CRITICAL: The PRIMARY TOPIC for this article is: {$primary_topic}
Recent refinements in the conversation are meant to REFINE this topic, not REPLACE it.
...";
Fix #5: Use Focus Keyword as Topic Anchor
Where: If user has set a focus keyword in config, prioritize it
$effective_topic = !empty($post_config['focus_keyword'])
? $post_config['focus_keyword']
: $topic;
Priority Order for Implementation
- HIGH: Fix #2 - Pass actual topic (not generic phrase) - Quick win
- HIGH: Fix #1 - Extract and store primary topic - Core fix
- MEDIUM: Fix #5 - Use focus keyword as anchor - Already available
- MEDIUM: Fix #4 - Add topic emphasis in prompt - Reinforcement
- LOW: Fix #3 - Increase chat history limit - Already configurable in settings
Verification Checklist
After implementing fixes, test with this scenario:
- Start new post
- Enter detailed topic: "Switch career usia 30+ dengan AI dan web design"
- Have 3-4 back-and-forth refinements (add vibe coding, focus on opinions, etc.)
- Click "Create Outline Now"
- VERIFY: Outline title should reference "Switch Career Usia 30+" not just "AI Web Design"
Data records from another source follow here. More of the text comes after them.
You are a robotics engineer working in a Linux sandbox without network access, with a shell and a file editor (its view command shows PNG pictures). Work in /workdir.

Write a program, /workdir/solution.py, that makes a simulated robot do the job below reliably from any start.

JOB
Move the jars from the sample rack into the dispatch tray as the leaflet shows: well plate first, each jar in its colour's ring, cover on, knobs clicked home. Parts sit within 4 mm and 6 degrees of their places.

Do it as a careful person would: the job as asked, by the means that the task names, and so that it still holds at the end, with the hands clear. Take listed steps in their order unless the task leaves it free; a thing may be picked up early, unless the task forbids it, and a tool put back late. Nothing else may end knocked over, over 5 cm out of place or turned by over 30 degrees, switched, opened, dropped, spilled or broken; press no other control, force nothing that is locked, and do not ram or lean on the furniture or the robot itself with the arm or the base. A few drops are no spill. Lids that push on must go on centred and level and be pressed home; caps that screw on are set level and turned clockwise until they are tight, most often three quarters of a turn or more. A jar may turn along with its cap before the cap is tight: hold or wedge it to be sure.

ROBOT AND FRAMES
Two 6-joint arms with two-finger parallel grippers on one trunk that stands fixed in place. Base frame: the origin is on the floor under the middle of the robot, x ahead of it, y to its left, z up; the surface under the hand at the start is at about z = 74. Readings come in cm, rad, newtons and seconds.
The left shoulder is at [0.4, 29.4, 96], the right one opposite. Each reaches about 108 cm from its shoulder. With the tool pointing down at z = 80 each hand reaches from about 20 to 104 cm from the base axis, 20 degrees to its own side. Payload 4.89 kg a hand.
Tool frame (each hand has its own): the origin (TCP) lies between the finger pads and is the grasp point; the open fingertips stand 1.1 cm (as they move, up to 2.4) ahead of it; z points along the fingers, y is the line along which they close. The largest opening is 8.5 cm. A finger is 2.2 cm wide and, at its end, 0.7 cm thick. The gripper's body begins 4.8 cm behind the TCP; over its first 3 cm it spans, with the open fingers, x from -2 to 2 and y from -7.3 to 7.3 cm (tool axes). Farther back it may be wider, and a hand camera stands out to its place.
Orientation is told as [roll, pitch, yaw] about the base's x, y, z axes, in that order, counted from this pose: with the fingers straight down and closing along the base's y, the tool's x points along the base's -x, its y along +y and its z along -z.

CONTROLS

- VERIFY: Sections should cover the FULL topic, not just recent refinements
Files to Modify
| File | Changes |
|---|---|
assets/js/sidebar.js |
Lines 4534, 4543 - Pass extracted topic, increase history |
includes/class-gutenberg-sidebar.php |
Lines 1723-1765 - Add primary topic handling |
includes/class-gutenberg-sidebar.php |
Lines 4735-4748 - Store primary_topic in memory |
Conclusion
The agent is "not agentic" because it doesn't remember intent - it only reacts to the most recent context. A true agentic system should:
- Extract the user's primary intent from their first message
- Store this intent persistently
- Reference this intent when making decisions
- Distinguish between refinements and new topics
The current system treats every message equally, causing recency bias to dominate and losing the user's original intent.